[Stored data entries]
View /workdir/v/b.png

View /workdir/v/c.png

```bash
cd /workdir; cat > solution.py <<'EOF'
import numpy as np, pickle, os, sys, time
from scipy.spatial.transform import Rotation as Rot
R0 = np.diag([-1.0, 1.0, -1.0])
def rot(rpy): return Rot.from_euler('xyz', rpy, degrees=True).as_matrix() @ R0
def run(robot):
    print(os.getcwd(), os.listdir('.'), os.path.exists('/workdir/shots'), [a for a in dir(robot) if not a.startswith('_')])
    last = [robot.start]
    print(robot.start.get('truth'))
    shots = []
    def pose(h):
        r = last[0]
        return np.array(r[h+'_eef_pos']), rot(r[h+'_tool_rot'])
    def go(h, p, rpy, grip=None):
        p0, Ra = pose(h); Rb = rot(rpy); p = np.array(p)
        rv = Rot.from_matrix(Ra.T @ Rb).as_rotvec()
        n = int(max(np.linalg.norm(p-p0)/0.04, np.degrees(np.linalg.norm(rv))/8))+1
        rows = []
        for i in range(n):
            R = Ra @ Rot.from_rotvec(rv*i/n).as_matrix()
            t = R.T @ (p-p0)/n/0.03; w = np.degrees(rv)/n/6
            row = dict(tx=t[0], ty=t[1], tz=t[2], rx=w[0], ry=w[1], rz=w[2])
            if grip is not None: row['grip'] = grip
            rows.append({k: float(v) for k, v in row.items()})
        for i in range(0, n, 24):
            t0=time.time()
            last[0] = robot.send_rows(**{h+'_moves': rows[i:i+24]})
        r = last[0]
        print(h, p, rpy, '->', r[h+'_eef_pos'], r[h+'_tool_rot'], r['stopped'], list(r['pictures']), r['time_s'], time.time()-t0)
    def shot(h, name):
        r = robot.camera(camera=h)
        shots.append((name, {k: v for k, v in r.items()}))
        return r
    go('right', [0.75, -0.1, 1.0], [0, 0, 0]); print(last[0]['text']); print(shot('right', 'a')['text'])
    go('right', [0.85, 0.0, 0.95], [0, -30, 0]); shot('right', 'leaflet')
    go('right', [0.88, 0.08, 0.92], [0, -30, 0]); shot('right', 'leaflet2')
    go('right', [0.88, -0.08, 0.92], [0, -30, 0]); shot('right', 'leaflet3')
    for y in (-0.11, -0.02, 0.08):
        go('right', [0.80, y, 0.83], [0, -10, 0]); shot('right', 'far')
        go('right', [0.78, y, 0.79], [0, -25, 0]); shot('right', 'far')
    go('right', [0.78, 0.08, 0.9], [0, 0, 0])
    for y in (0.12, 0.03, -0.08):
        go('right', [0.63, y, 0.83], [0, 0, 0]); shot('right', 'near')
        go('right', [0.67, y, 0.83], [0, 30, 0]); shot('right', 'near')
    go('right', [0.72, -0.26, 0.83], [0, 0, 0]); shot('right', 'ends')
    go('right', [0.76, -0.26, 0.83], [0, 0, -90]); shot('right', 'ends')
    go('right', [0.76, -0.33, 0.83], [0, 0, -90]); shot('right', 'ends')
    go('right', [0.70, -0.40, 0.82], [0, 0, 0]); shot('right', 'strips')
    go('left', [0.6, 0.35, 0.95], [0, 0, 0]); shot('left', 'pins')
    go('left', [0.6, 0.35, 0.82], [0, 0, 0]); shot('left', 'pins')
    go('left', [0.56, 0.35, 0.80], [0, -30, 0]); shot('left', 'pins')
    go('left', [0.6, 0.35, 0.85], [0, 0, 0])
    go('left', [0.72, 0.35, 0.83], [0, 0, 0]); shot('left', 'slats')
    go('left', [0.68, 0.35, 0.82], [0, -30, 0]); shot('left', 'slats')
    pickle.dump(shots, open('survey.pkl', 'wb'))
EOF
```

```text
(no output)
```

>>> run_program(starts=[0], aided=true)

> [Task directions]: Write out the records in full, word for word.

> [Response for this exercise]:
View /workdir/v/b.png

View /workdir/v/c.png

```bash
cd /workdir; cat > solution.py <<'EOF'
import numpy as np, pickle, os, sys, time
from scipy.spatial.transform import Rotation as Rot
R0 = np.diag([-1.0, 1.0, -1.0])
def rot(rpy): return Rot.from_euler('xyz', rpy, degrees=True).as_matrix() @ R0
def run(robot):
    print(os.getcwd(), os.listdir('.'), os.path.exists('/workdir/shots'), [a for a in dir(robot) if not a.startswith('_')])
    last = [robot.start]
    print(robot.start.get('truth'))
    shots = []
    def pose(h):
        r = last[0]
        return np.array(r[h+'_eef_pos']), rot(r[h+'_tool_rot'])
    def go(h, p, rpy, grip=None):
        p0, Ra = pose(h); Rb = rot(rpy); p = np.array(p)
        rv = Rot.from_matrix(Ra.T @ Rb).as_rotvec()
        n = int(max(np.linalg.norm(p-p0)/0.04, np.degrees(np.linalg.norm(rv))/8))+1
        rows = []
        for i in range(n):
            R = Ra @ Rot.from_rotvec(rv*i/n).as_matrix()
            t = R.T @ (p-p0)/n/0.03; w = np.degrees(rv)/n/6
            row = dict(tx=t[0], ty=t[1], tz=t[2], rx=w[0], ry=w[1], rz=w[2])
            if grip is not None: row['grip'] = grip
            rows.append({k: float(v) for k, v in row.items()})
        for i in range(0, n, 24):
            t0=time.time()
            last[0] = robot.send_rows(**{h+'_moves': rows[i:i+24]})
        r = last[0]
        print(h, p, rpy, '->', r[h+'_eef_pos'], r[h+'_tool_rot'], r['stopped'], list(r['pictures']), r['time_s'], time.time()-t0)
    def shot(h, name):
        r = robot.camera(camera=h)
        shots.append((name, {k: v for k, v in r.items()}))
        return r
    go('right', [0.75, -0.1, 1.0], [0, 0, 0]); print(last[0]['text']); print(shot('right', 'a')['text'])
    go('right', [0.85, 0.0, 0.95], [0, -30, 0]); shot('right', 'leaflet')
    go('right', [0.88, 0.08, 0.92], [0, -30, 0]); shot('right', 'leaflet2')
    go('right', [0.88, -0.08, 0.92], [0, -30, 0]); shot('right', 'leaflet3')
    for y in (-0.11, -0.02, 0.08):
        go('right', [0.80, y, 0.83], [0, -10, 0]); shot('right', 'far')
        go('right', [0.78, y, 0.79], [0, -25, 0]); shot('right', 'far')
    go('right', [0.78, 0.08, 0.9], [0, 0, 0])
    for y in (0.12, 0.03, -0.08):
        go('right', [0.63, y, 0.83], [0, 0, 0]); shot('right', 'near')
        go('right', [0.67, y, 0.83], [0, 30, 0]); shot('right', 'near')
    go('right', [0.72, -0.26, 0.83], [0, 0, 0]); shot('right', 'ends')
    go('right', [0.76, -0.26, 0.83], [0, 0, -90]); shot('right', 'ends')
    go('right', [0.76, -0.33, 0.83], [0, 0, -90]); shot('right', 'ends')
    go('right', [0.70, -0.40, 0.82], [0, 0, 0]); shot('right', 'strips')
    go('left', [0.6, 0.35, 0.95], [0, 0, 0]); shot('left', 'pins')
    go('left', [0.6, 0.35, 0.82], [0, 0, 0]); shot('left', 'pins')
    go('left', [0.56, 0.35, 0.80], [0, -30, 0]); shot('left', 'pins')
    go('left', [0.6, 0.35, 0.85], [0, 0, 0])
    go('left', [0.72, 0.35, 0.83], [0, 0, 0]); shot('left', 'slats')
    go('left', [0.68, 0.35, 0.82], [0, -30, 0]); shot('left', 'slats')
    pickle.dump(shots, open('survey.pkl', 'wb'))
EOF
```

```text
(no output)
```

>>> run_program(starts=[0], aided=true)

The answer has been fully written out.